The squares of primes in the Modular Ring $Z_4$ fall in even rows, $R_1$ , in Class $\overline{1}_4$ with $R_1 = 6 K_j$ and $K_j = \frac{1}{2} n (3n \pm 1)$ (depending on the parity of $j$ ). The $n$ values are found to equal the rows that the primes occupy when $Z_6$ is set as a tabular array. The primes in $Z_4$ equal a unique sum or difference of squares $(x^2 \pm y^2)$ and via $n$ , the $(x, y)$ pairs can be identified within the $Z_6$ structure.
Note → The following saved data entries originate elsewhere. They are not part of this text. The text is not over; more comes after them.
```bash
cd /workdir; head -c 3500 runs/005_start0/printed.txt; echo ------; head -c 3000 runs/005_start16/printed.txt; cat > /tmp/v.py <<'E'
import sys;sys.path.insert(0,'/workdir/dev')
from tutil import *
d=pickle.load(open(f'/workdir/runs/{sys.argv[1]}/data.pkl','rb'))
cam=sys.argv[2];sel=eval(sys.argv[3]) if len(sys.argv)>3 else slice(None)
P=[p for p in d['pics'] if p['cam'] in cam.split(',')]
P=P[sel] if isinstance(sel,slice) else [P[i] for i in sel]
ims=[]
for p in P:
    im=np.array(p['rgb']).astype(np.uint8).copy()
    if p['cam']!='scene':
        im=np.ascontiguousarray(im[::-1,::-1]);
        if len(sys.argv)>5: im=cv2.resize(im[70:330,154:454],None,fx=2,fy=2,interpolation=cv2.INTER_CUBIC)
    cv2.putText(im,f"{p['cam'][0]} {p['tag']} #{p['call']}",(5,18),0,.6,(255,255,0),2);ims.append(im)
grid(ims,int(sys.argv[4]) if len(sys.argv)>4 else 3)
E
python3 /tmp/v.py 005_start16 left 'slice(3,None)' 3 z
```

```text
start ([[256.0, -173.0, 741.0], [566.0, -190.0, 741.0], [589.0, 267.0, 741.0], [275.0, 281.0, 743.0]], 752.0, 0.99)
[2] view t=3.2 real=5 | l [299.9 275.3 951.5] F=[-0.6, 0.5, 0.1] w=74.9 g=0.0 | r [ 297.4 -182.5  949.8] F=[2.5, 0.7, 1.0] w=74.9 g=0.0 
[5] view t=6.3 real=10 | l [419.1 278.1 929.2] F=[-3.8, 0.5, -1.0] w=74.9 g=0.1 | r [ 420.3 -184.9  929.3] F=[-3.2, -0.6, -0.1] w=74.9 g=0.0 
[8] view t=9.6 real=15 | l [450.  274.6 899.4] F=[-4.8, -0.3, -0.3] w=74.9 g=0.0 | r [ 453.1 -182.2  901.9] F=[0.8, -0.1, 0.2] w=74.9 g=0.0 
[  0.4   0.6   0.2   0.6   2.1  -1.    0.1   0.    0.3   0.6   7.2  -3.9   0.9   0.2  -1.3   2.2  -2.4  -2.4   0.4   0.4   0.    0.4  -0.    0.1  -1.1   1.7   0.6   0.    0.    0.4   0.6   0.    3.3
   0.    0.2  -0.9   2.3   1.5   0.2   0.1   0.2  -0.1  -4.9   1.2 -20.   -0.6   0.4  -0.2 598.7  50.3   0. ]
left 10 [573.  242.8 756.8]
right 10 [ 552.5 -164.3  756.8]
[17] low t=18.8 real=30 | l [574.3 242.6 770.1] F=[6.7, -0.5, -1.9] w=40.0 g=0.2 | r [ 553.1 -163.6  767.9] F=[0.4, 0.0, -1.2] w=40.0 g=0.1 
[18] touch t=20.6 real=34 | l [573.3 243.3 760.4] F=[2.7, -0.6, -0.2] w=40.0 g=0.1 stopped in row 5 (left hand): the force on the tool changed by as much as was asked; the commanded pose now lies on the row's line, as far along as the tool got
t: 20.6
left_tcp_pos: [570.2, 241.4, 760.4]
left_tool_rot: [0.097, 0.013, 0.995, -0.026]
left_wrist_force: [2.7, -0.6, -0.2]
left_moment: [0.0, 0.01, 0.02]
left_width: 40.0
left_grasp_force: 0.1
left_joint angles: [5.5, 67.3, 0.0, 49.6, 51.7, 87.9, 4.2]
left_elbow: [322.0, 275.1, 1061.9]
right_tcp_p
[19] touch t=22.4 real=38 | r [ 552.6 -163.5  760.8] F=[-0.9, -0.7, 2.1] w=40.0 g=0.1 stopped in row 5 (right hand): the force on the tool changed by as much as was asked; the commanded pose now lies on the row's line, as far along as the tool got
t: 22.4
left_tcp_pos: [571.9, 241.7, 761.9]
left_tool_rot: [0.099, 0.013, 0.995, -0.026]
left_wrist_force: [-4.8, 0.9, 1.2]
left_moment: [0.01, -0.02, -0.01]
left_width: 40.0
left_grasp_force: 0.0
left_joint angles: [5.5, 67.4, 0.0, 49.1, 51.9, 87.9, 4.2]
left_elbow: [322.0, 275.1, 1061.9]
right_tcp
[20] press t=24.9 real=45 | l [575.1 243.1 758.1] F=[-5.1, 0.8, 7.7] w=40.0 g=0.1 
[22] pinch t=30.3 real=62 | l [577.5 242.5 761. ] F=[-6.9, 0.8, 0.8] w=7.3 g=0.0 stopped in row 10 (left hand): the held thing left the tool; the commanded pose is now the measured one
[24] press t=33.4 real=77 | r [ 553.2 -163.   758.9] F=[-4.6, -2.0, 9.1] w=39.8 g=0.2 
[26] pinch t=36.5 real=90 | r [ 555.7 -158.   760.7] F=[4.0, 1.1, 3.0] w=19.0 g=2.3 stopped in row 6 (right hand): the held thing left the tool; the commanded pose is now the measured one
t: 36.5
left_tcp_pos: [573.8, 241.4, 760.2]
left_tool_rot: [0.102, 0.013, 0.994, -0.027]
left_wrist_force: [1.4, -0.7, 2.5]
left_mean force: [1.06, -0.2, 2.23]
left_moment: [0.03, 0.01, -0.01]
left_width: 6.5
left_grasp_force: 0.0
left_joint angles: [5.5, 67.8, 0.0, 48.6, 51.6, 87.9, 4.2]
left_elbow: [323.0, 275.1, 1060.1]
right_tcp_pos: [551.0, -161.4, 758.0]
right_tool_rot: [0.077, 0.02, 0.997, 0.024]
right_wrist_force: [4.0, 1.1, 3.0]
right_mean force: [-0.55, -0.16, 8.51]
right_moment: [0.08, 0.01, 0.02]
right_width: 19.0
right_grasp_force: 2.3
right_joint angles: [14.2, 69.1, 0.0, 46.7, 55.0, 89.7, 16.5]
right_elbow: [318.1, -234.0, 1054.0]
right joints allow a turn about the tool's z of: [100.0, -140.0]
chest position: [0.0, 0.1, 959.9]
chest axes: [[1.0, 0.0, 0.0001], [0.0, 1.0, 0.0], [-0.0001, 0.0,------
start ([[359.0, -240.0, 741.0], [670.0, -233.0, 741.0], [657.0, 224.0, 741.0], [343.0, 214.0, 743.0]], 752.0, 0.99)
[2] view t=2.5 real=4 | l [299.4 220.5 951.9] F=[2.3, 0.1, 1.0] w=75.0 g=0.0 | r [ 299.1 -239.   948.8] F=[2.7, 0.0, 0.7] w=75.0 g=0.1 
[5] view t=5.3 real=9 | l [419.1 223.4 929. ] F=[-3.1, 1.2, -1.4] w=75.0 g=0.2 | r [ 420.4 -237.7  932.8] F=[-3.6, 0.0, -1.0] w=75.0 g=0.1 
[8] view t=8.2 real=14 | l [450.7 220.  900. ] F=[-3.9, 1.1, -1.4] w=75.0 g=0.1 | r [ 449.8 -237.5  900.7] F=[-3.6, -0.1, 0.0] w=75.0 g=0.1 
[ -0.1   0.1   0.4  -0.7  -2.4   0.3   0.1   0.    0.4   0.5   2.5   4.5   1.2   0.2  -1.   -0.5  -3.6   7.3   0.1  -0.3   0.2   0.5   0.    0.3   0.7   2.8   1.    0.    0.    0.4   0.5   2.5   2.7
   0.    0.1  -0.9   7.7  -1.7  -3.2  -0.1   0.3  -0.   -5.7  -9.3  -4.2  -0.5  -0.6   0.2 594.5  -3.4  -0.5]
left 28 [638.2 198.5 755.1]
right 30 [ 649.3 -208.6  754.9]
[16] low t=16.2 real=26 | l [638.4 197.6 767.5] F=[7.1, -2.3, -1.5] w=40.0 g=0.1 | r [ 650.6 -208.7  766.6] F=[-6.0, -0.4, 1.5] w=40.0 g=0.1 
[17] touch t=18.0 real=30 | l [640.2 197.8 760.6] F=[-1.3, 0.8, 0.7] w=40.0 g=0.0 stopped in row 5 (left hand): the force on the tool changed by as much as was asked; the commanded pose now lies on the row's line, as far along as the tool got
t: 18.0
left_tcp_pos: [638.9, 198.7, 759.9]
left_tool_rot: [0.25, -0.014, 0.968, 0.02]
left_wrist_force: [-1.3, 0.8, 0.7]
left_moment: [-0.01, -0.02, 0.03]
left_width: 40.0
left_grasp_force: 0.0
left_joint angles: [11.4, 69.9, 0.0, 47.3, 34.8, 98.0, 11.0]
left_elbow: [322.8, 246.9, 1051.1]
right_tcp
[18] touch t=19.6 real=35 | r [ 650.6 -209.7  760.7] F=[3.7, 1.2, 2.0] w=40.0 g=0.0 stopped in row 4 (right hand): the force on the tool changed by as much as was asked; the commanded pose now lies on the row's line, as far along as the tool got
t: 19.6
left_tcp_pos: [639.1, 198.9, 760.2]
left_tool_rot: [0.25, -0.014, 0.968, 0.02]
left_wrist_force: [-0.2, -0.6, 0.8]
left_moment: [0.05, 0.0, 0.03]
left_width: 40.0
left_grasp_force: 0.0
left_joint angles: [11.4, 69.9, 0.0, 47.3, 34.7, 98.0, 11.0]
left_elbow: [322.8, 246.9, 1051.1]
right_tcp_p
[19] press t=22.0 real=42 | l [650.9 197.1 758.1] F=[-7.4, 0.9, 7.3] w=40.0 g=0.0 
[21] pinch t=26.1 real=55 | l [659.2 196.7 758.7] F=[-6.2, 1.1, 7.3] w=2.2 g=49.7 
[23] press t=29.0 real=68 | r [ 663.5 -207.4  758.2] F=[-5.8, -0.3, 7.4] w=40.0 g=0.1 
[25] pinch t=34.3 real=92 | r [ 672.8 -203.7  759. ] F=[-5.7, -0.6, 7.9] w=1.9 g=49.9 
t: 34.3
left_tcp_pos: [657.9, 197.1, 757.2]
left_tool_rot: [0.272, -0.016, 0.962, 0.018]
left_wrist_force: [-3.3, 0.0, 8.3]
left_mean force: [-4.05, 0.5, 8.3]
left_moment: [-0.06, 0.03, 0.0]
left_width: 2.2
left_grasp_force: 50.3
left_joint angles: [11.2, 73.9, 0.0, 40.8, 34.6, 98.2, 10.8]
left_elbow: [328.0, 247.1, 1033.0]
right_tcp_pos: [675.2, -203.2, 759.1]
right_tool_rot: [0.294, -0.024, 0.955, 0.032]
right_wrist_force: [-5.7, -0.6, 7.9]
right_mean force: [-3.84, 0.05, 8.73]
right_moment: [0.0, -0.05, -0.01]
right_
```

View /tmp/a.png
The n values for composites follow well-defined linear functions that permit easy sorting. Finally, the parameter $\underline{n}$ in the well-known function $\underline{P} = h 2^{\underline{n}} - 1$ has been identified as the row in one or more of the Modular Rings $Z_{10}, Z_6$ or $Z_4$ that contains one or more primes.

AMS Classification

11A07
11A41

References

J. V. Leyendekkers, J.M. Rybak & A. G. Shannon. The Characteristics of Primes and Other Integers within the Modular Ring Z₄ and in Class ̅1₄. Notes on Number Theory & Discrete Mathematics. 4(1) 1998: 1-17.
J. V. Leyendekkers, J.M. Rybak & A. G. Shannon. The Characteristics of Primes and Other Integers within the Modular Ring Z₄ and in class ̅3. Notes on Number Theory & Discrete Mathematics. 4(1) 1998: 18-37.
J. V. Leyendekkers & A. G. Shannon. An Analysis of Mersenne-Fibonacci and Mersenne-Lucas Primes. Notes on Number Theory & Discrete Mathematics. 5(1) 1999: 1-26.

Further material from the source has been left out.